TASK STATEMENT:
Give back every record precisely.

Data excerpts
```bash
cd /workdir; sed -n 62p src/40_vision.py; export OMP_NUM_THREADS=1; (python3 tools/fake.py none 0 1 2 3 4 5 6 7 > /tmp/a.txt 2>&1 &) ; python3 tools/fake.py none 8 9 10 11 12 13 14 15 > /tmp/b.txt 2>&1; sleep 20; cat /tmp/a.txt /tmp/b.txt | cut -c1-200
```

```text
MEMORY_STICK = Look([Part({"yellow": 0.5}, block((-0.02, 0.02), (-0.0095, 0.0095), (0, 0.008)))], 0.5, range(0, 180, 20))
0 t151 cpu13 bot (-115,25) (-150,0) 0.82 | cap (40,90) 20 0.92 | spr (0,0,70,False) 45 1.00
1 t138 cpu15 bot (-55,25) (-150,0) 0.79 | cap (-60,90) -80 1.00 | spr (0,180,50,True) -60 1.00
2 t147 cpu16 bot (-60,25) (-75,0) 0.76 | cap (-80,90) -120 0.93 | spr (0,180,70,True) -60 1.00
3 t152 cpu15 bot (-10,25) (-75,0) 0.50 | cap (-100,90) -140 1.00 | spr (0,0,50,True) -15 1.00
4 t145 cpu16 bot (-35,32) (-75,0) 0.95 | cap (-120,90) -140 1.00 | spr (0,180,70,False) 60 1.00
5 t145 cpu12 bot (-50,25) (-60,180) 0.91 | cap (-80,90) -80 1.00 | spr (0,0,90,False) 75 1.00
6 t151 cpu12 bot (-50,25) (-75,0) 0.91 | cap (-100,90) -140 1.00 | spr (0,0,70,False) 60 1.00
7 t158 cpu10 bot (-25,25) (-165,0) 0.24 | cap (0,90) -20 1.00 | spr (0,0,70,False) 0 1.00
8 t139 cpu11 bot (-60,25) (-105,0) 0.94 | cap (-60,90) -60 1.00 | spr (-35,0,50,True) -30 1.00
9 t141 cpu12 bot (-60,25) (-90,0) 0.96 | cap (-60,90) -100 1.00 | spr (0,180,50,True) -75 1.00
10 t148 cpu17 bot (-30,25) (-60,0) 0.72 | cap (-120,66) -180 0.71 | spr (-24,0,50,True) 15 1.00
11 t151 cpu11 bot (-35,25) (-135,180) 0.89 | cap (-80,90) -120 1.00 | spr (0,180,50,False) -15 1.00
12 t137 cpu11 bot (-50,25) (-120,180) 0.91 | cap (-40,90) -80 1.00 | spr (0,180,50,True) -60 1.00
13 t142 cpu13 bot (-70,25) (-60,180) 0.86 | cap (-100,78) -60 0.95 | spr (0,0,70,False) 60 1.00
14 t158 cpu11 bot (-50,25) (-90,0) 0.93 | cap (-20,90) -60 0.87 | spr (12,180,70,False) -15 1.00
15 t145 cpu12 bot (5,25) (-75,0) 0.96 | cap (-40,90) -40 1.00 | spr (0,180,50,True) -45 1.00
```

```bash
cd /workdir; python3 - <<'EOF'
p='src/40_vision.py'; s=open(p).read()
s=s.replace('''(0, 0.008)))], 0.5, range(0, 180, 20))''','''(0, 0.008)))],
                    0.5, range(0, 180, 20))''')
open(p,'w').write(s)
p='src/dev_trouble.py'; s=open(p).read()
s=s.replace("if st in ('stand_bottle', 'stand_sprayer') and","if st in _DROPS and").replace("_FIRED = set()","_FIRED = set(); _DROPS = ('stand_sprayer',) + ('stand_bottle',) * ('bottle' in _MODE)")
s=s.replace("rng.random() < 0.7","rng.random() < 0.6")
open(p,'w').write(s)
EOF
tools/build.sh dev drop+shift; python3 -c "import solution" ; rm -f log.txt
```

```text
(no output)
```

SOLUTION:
```bash
cd /workdir; sed -n 62p src/40_vision.py; export OMP_NUM_THREADS=1; (python3 tools/fake.py none 0 1 2 3 4 5 6 7 > /tmp/a.txt 2>&1 &) ; python3 tools/fake.py none 8 9 10 11 12 13 14 15 > /tmp/b.txt 2>&1; sleep 20; cat /tmp/a.txt /tmp/b.txt | cut -c1-200
```

```text
MEMORY_STICK = Look([Part({"yellow": 0.5}, block((-0.02, 0.02), (-0.0095, 0.0095), (0, 0.008)))], 0.5, range(0, 180, 20))
0 t151 cpu13 bot (-115,25) (-150,0) 0.82 | cap (40,90) 20 0.92 | spr (0,0,70,False) 45 1.00
1 t138 cpu15 bot (-55,25) (-150,0) 0.79 | cap (-60,90) -80 1.00 | spr (0,180,50,True) -60 1.00
2 t147 cpu16 bot (-60,25) (-75,0) 0.76 | cap (-80,90) -120 0.93 | spr (0,180,70,True) -60 1.00
3 t152 cpu15 bot (-10,25) (-75,0) 0.50 | cap (-100,90) -140 1.00 | spr (0,0,50,True) -15 1.00
4 t145 cpu16 bot (-35,32) (-75,0) 0.95 | cap (-120,90) -140 1.00 | spr (0,180,70,False) 60 1.00
5 t145 cpu12 bot (-50,25) (-60,180) 0.91 | cap (-80,90) -80 1.00 | spr (0,0,90,False) 75 1.00
6 t151 cpu12 bot (-50,25) (-75,0) 0.91 | cap (-100,90) -140 1.00 | spr (0,0,70,False) 60 1.00
7 t158 cpu10 bot (-25,25) (-165,0) 0.24 | cap (0,90) -20 1.00 | spr (0,0,70,False) 0 1.00
8 t139 cpu11 bot (-60,25) (-105,0) 0.94 | cap (-60,90) -60 1.00 | spr (-35,0,50,True) -30 1.00
9 t141 cpu12 bot (-60,25) (-90,0) 0.96 | cap (-60,90) -100 1.00 | spr (0,180,50,True) -75 1.00
10 t148 cpu17 bot (-30,25) (-60,0) 0.72 | cap (-120,66) -180 0.71 | spr (-24,0,50,True) 15 1.00
11 t151 cpu11 bot (-35,25) (-135,180) 0.89 | cap (-80,90) -120 1.00 | spr (0,180,50,False) -15 1.00
12 t137 cpu11 bot (-50,25) (-120,180) 0.91 | cap (-40,90) -80 1.00 | spr (0,180,50,True) -60 1.00
13 t142 cpu13 bot (-70,25) (-60,180) 0.86 | cap (-100,78) -60 0.95 | spr (0,0,70,False) 60 1.00
14 t158 cpu11 bot (-50,25) (-90,0) 0.93 | cap (-20,90) -60 0.87 | spr (12,180,70,False) -15 1.00
15 t145 cpu12 bot (5,25) (-75,0) 0.96 | cap (-40,90) -40 1.00 | spr (0,180,50,True) -45 1.00
```

```bash
cd /workdir; python3 - <<'EOF'
p='src/40_vision.py'; s=open(p).read()
s=s.replace('''(0, 0.008)))], 0.5, range(0, 180, 20))''','''(0, 0.008)))],
                    0.5, range(0, 180, 20))''')
open(p,'w').write(s)
p='src/dev_trouble.py'; s=open(p).read()
s=s.replace("if st in ('stand_bottle', 'stand_sprayer') and","if st in _DROPS and").replace("_FIRED = set()","_FIRED = set(); _DROPS = ('stand_sprayer',) + ('stand_bottle',) * ('bottle' in _MODE)")
s=s.replace("rng.random() < 0.7","rng.random() < 0.6")
open(p,'w').write(s)
EOF
tools/build.sh dev drop+shift; python3 -c "import solution" ; rm -f log.txt
```

```text
(no output)
```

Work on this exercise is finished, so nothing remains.